>> |
Anonymous
And that is a meaningful test, because although, like any everyday concept, "human" is fuzzy around the edges, there are a lot of things practically all humans have in common. In addition to our interest in faces, there's something special about primary colors for nearly all of us, because it's an artifact of the way our eyes work. Most humans will also find images of 3D objects engaging, because that also seems to be built into our visual perception. [5] And beneath that there's edge-finding, which makes images with definite shapes more engaging than mere blur.
Humans have a lot more in common than this, of course. My goal is not to compile a complete list, just to show that there's some solid ground here. People's preferences aren't random. So an artist working on a painting and trying to decide whether to change some part of it doesn't have to think "Why bother? I might as well flip a coin." Instead he can ask "What would make the painting more interesting to people?" And the reason you can't equal Michelangelo by going out and buying a blank canvas is that the ceiling of the Sistine Chapel is more interesting to people.

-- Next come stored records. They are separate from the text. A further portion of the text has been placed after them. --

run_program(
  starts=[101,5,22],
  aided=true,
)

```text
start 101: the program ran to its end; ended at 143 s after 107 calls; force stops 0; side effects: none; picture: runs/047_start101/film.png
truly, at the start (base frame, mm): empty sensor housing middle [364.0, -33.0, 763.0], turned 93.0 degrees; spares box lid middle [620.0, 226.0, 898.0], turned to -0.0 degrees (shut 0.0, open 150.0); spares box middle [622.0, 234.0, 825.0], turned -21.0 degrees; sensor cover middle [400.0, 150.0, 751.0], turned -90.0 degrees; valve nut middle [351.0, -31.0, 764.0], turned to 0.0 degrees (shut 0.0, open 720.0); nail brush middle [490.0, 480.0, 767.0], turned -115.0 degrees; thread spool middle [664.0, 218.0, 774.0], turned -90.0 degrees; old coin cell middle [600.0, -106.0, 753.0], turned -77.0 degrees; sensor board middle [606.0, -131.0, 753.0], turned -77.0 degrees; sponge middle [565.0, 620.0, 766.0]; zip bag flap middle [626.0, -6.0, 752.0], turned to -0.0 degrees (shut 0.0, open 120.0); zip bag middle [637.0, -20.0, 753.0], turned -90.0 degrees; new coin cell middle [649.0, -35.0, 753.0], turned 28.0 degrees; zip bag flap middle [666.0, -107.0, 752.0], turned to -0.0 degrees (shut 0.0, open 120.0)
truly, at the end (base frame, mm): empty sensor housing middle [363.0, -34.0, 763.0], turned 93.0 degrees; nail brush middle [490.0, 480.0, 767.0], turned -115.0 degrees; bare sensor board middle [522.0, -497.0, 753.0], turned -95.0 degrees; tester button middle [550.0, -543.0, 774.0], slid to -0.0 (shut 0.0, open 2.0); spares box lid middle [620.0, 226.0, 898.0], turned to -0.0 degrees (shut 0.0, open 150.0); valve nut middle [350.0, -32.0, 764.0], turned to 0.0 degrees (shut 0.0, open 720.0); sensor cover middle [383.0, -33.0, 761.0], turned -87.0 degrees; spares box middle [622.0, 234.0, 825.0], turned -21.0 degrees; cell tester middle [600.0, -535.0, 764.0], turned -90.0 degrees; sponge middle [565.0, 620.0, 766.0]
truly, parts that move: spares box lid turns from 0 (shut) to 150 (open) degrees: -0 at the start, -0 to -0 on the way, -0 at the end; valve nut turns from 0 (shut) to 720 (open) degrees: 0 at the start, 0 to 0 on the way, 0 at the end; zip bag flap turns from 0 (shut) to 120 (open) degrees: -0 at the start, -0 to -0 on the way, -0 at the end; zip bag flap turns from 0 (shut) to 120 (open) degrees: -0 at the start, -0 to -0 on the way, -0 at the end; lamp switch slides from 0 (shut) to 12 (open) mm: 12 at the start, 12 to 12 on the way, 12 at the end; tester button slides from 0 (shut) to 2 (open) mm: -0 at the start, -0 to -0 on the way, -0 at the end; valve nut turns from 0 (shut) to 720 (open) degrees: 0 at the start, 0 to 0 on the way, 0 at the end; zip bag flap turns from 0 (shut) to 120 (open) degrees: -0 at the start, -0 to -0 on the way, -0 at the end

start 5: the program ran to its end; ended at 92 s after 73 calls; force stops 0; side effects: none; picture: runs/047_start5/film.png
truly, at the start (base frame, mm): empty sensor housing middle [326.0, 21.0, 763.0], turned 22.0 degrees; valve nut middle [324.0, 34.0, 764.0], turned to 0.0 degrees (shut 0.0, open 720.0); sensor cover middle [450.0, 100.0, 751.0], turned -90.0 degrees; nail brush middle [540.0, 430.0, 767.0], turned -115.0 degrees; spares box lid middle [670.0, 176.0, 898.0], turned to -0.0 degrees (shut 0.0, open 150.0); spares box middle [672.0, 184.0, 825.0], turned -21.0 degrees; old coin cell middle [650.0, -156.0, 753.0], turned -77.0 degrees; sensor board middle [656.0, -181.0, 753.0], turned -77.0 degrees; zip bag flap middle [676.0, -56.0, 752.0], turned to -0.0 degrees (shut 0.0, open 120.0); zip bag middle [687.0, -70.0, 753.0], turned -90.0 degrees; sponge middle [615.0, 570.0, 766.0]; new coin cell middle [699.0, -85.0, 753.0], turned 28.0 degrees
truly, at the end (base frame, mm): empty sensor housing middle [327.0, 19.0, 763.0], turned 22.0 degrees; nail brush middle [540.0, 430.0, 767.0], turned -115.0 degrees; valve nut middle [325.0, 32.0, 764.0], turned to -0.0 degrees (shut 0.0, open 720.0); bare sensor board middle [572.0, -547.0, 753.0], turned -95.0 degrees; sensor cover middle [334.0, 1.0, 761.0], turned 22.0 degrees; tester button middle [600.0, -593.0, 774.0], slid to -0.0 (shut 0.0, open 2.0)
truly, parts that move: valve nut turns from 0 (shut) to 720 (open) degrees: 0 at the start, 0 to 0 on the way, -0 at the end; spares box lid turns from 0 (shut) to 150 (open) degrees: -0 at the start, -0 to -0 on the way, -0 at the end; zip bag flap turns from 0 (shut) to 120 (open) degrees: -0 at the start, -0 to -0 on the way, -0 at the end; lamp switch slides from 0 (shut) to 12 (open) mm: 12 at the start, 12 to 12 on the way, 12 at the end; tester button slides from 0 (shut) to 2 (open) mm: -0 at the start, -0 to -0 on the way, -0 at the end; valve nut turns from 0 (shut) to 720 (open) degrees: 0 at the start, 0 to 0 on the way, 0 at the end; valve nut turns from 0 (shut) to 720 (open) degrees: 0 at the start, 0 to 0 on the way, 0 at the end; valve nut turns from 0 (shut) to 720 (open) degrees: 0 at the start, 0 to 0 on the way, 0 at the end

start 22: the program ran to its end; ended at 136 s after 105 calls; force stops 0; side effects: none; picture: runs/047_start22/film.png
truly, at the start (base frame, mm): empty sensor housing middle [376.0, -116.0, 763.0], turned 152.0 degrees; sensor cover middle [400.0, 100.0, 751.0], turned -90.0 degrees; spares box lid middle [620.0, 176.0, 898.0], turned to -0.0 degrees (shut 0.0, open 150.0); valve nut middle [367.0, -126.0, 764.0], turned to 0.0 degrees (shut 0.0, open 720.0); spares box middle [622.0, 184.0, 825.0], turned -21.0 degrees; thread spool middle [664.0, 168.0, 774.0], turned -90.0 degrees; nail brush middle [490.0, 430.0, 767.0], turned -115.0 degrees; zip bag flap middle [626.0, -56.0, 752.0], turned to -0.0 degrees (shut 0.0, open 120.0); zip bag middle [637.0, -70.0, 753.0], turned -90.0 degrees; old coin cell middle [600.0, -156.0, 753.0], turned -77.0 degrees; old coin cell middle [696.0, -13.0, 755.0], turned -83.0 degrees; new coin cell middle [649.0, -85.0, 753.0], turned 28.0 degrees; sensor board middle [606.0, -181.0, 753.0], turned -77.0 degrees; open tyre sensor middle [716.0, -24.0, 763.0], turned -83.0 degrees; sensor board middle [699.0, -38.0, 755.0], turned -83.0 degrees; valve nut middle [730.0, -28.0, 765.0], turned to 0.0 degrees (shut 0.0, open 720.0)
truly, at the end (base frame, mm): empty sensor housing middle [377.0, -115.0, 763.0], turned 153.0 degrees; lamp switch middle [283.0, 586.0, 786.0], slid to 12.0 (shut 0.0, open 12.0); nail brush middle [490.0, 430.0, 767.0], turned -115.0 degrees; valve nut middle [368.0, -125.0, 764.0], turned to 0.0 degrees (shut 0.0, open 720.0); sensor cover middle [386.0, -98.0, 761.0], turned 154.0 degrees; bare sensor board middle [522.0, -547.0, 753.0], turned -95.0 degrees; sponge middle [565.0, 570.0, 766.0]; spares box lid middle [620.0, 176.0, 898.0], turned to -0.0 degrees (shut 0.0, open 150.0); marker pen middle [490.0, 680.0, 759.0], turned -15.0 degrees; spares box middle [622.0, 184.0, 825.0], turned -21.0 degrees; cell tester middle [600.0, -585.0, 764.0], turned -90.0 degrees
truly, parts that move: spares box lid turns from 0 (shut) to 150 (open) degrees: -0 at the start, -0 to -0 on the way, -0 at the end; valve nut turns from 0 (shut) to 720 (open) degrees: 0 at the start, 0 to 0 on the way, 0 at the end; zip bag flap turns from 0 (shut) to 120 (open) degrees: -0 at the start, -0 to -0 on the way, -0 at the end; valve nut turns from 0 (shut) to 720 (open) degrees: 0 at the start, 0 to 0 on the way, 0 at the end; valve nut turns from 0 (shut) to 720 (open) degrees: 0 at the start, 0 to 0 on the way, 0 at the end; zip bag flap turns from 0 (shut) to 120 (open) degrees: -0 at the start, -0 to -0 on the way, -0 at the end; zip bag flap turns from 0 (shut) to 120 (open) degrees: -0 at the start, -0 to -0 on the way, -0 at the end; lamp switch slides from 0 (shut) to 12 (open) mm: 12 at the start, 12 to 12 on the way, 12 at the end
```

A lot of philosophers have had a hard time believing it was possible for there to be objective standards for art. It seemed obvious that beauty, for example, was something that happened in the head of the observer, not something that was a property of objects. It was thus "subjective" rather than "objective." But in fact if you narrow the definition of beauty to something that works a certain way on humans, and you observe how much humans have in common, it turns out to be a property of objects after all. You don't have to choose between something being a property of the subject or the object if subjects all react similarly. Being good art is thus a property of objects as much as, say, being toxic to humans is: it's good art if it consistently affects humans in a certain way.